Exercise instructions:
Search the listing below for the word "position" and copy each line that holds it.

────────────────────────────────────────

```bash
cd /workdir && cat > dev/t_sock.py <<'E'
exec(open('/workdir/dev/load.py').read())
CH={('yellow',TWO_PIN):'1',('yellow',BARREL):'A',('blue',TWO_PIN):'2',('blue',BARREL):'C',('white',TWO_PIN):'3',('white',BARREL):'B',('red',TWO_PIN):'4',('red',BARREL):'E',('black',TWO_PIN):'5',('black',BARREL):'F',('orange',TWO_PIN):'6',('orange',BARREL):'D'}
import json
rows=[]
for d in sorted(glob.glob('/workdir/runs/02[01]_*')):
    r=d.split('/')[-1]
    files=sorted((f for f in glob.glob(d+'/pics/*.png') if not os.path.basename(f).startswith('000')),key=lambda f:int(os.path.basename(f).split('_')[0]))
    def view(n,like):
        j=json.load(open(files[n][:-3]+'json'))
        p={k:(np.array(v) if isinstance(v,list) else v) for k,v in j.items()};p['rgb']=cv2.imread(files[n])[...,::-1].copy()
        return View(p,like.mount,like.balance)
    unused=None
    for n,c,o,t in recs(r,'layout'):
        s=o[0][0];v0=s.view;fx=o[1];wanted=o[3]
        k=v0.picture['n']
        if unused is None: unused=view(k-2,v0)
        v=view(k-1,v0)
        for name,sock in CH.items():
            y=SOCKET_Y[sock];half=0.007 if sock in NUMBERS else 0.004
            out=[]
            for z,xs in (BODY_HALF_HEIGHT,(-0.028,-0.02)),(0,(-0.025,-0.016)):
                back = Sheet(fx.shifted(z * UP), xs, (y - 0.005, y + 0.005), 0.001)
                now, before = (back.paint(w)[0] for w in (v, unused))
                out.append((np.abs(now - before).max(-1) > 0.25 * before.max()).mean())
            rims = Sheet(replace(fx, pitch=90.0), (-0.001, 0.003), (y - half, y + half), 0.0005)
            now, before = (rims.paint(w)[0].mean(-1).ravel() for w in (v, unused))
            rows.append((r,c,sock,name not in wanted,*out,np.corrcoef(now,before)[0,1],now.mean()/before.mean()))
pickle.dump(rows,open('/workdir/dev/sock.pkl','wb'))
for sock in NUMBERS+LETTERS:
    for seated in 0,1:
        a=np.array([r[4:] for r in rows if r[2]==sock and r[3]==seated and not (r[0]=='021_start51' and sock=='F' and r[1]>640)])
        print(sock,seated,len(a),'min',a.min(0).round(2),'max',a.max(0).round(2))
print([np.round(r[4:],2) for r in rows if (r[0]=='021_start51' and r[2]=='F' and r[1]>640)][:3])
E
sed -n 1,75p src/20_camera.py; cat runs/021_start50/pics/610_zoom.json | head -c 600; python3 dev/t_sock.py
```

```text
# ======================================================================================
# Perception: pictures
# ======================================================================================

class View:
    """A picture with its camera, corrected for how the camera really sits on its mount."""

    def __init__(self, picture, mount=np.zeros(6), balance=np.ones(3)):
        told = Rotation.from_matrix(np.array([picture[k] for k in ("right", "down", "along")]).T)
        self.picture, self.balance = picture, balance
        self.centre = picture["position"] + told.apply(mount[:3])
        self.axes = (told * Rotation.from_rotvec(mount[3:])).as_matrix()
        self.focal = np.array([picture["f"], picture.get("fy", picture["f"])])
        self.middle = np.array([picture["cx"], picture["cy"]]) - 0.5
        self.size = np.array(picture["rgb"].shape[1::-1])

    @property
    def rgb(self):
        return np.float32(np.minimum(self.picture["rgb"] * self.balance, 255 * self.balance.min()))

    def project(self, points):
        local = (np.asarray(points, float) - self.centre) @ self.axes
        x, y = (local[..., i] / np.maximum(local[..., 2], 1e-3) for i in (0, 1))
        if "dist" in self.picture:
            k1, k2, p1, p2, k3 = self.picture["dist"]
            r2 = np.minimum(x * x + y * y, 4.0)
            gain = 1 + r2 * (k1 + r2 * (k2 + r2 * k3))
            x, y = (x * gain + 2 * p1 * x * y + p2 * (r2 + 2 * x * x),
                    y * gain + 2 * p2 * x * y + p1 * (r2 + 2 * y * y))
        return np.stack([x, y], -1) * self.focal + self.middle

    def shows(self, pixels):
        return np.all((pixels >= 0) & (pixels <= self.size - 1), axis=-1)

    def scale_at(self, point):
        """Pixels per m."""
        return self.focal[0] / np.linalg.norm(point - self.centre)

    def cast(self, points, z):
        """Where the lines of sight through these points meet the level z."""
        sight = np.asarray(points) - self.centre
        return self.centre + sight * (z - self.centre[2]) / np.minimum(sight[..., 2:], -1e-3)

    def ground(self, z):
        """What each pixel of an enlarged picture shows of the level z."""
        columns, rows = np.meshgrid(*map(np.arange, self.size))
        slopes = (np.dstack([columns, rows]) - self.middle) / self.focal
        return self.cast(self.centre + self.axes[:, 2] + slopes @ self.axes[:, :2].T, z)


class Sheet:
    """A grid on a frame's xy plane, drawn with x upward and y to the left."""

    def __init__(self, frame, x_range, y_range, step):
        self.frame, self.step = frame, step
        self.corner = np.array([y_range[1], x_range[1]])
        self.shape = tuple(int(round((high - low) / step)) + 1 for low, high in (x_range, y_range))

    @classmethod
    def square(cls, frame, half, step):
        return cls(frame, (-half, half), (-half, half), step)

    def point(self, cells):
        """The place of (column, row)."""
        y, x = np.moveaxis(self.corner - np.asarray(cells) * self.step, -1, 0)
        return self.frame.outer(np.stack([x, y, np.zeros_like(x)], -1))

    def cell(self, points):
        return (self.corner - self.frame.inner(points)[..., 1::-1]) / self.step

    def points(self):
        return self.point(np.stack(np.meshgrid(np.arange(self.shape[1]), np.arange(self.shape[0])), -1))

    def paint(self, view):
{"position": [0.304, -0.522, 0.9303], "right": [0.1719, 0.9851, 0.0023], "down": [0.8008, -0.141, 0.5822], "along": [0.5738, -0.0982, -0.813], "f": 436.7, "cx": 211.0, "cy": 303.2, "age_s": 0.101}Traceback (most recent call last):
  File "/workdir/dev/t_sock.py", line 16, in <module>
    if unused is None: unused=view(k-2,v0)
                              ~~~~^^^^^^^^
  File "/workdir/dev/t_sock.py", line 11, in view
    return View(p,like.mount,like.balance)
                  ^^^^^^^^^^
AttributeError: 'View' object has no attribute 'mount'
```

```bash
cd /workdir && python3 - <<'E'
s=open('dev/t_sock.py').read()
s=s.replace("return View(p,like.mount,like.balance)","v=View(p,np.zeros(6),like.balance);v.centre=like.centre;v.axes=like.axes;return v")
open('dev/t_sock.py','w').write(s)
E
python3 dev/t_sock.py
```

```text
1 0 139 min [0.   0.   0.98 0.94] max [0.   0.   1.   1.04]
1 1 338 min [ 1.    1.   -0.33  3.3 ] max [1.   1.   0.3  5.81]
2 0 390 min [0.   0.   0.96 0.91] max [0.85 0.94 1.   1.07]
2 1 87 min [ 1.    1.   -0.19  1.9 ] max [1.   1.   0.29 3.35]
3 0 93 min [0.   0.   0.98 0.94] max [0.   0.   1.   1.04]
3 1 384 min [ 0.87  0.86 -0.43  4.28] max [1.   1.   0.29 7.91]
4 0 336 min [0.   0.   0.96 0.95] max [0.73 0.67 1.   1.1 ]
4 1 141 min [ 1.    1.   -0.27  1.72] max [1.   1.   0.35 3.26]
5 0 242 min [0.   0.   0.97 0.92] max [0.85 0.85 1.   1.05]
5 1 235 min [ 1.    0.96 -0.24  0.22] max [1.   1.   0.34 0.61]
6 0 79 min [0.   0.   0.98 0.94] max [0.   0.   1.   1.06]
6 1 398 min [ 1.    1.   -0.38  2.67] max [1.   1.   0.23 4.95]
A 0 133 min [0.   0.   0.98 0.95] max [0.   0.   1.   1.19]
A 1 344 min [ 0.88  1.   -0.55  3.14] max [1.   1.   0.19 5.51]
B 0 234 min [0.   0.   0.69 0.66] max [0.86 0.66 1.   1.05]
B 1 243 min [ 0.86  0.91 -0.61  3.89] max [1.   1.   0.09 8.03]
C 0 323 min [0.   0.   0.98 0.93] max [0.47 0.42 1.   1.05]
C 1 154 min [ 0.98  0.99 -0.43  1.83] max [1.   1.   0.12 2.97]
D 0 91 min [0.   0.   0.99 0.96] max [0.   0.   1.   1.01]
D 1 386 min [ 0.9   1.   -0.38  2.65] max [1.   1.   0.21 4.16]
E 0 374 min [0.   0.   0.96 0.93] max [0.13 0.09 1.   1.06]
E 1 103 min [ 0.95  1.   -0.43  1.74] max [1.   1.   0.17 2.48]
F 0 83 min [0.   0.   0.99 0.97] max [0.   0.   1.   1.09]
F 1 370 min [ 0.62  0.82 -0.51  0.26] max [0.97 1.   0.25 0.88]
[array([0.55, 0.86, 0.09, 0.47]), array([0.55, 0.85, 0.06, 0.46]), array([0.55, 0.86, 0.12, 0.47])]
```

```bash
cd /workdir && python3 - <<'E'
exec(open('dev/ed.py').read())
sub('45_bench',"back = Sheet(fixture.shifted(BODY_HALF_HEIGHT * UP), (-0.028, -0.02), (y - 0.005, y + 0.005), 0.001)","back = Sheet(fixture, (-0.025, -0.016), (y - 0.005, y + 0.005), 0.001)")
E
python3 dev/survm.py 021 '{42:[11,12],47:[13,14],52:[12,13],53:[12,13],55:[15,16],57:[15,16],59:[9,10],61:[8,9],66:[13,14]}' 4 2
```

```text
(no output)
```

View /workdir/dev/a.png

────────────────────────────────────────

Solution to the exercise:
        self.centre = picture["position"] + told.apply(mount[:3])
{"position": [0.304, -0.522, 0.9303], "right": [0.1719, 0.9851, 0.0023], "down": [0.8008, -0.141, 0.5822], "along": [0.5738, -0.0982, -0.813], "f": 436.7, "cx": 211.0, "cy": 303.2, "age_s": 0.101}Traceback (most recent call last):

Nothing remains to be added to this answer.